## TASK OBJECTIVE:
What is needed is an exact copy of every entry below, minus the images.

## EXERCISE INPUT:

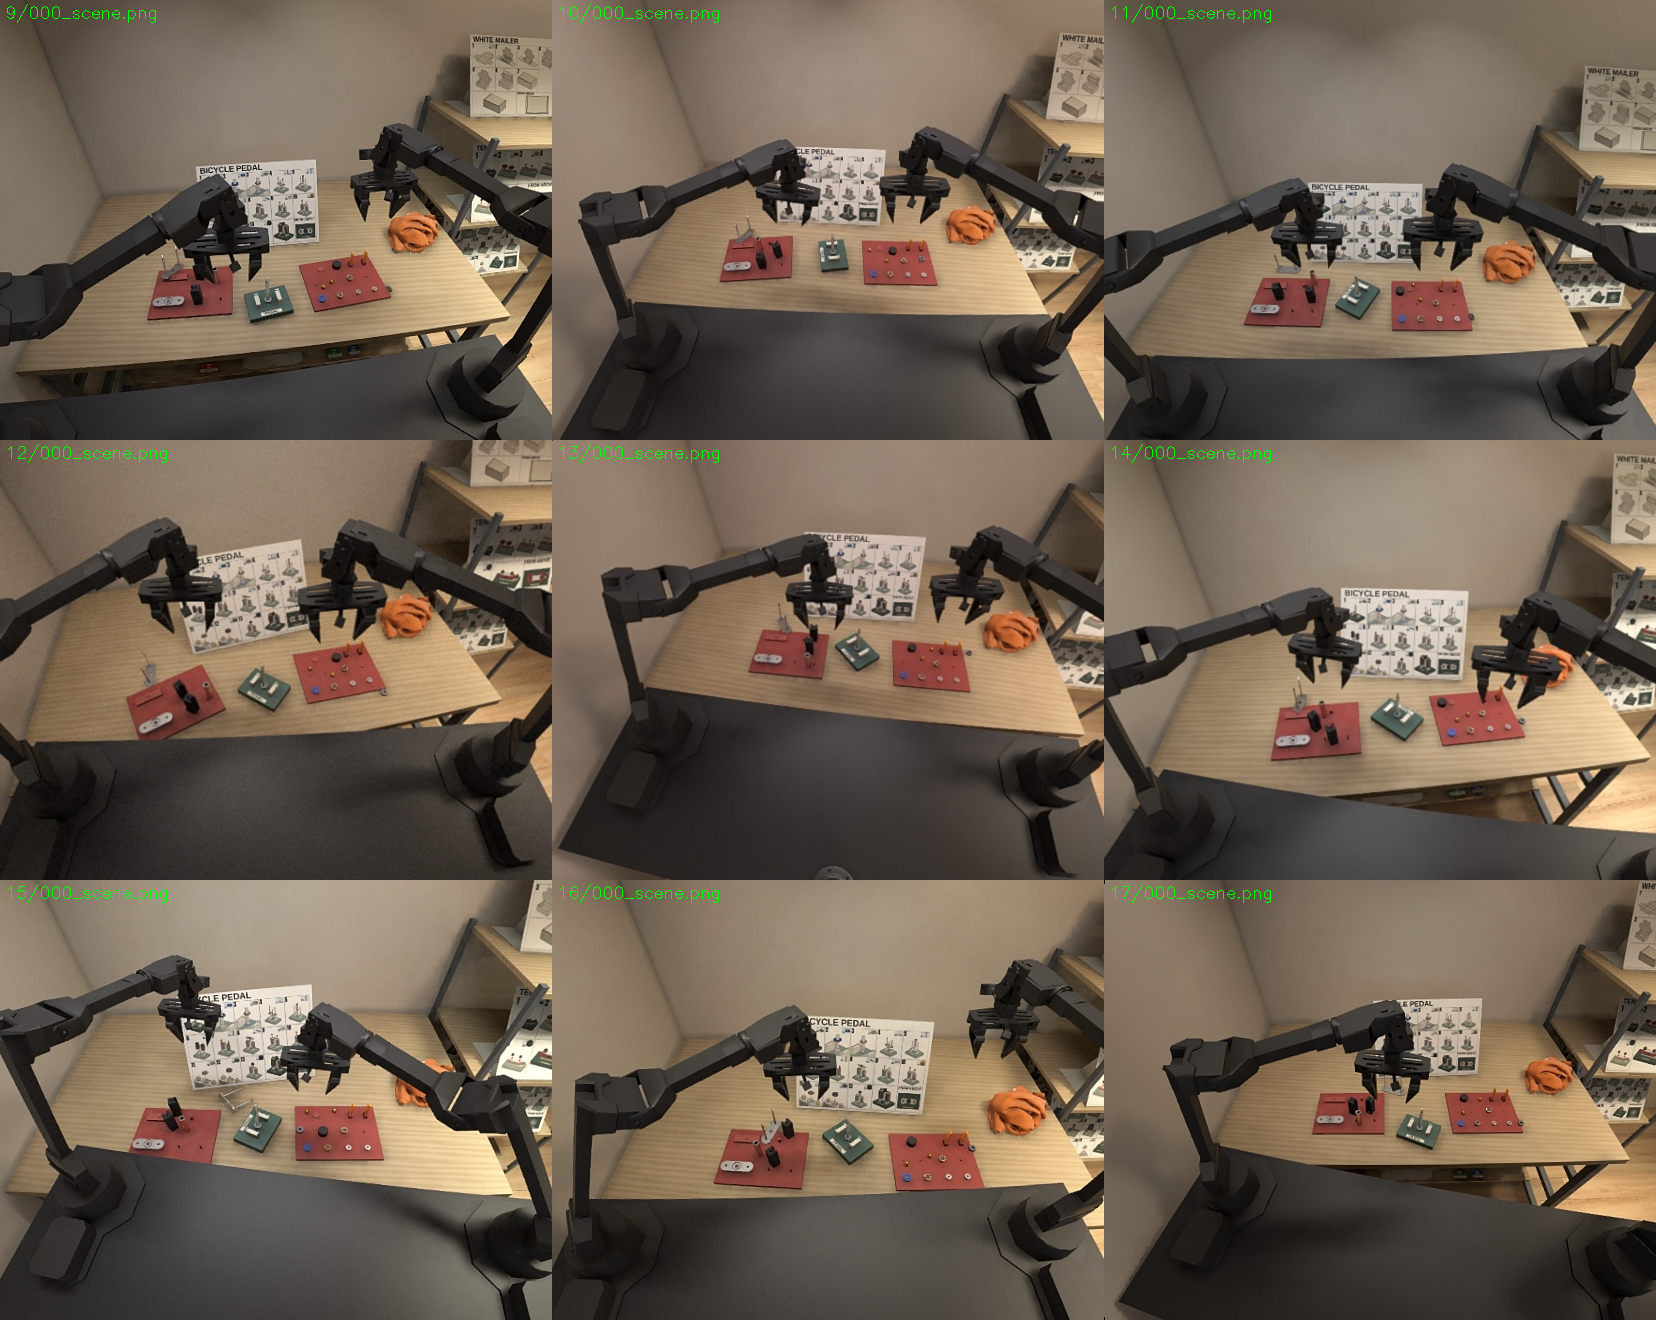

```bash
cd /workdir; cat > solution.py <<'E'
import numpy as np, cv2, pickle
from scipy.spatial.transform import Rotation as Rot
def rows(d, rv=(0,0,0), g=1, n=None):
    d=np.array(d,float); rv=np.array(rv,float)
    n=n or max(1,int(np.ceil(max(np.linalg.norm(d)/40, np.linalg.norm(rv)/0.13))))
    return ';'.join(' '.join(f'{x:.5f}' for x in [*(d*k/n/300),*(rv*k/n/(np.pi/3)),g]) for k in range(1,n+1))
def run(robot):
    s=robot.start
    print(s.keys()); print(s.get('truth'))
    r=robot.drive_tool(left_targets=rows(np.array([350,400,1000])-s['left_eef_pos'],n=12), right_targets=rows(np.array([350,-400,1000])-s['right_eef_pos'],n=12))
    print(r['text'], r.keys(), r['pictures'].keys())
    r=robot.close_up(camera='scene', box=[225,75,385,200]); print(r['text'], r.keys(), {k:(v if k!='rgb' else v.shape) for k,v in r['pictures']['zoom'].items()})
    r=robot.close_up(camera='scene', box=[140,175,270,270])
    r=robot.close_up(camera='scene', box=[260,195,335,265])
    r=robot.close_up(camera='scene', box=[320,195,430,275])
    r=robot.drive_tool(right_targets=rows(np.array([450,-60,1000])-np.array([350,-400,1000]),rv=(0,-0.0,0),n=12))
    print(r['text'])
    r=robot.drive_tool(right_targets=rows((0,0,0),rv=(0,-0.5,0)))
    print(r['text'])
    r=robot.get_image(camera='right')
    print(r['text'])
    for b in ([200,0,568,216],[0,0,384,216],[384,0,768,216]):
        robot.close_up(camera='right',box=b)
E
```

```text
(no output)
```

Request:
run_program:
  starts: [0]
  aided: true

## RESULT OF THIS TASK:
```bash
cd /workdir; cat > solution.py <<'E'
import numpy as np, cv2, pickle
from scipy.spatial.transform import Rotation as Rot
def rows(d, rv=(0,0,0), g=1, n=None):
    d=np.array(d,float); rv=np.array(rv,float)
    n=n or max(1,int(np.ceil(max(np.linalg.norm(d)/40, np.linalg.norm(rv)/0.13))))
    return ';'.join(' '.join(f'{x:.5f}' for x in [*(d*k/n/300),*(rv*k/n/(np.pi/3)),g]) for k in range(1,n+1))
def run(robot):
    s=robot.start
    print(s.keys()); print(s.get('truth'))
    r=robot.drive_tool(left_targets=rows(np.array([350,400,1000])-s['left_eef_pos'],n=12), right_targets=rows(np.array([350,-400,1000])-s['right_eef_pos'],n=12))
    print(r['text'], r.keys(), r['pictures'].keys())
    r=robot.close_up(camera='scene', box=[225,75,385,200]); print(r['text'], r.keys(), {k:(v if k!='rgb' else v.shape) for k,v in r['pictures']['zoom'].items()})
    r=robot.close_up(camera='scene', box=[140,175,270,270])
    r=robot.close_up(camera='scene', box=[260,195,335,265])
    r=robot.close_up(camera='scene', box=[320,195,430,275])
    r=robot.drive_tool(right_targets=rows(np.array([450,-60,1000])-np.array([350,-400,1000]),rv=(0,-0.0,0),n=12))
    print(r['text'])
    r=robot.drive_tool(right_targets=rows((0,0,0),rv=(0,-0.5,0)))
    print(r['text'])
    r=robot.get_image(camera='right')
    print(r['text'])
    for b in ([200,0,568,216],[0,0,384,216],[384,0,768,216]):
        robot.close_up(camera='right',box=b)
E
```

```text
(no output)
```

Request:
run_program:
  starts: [0]
  aided: true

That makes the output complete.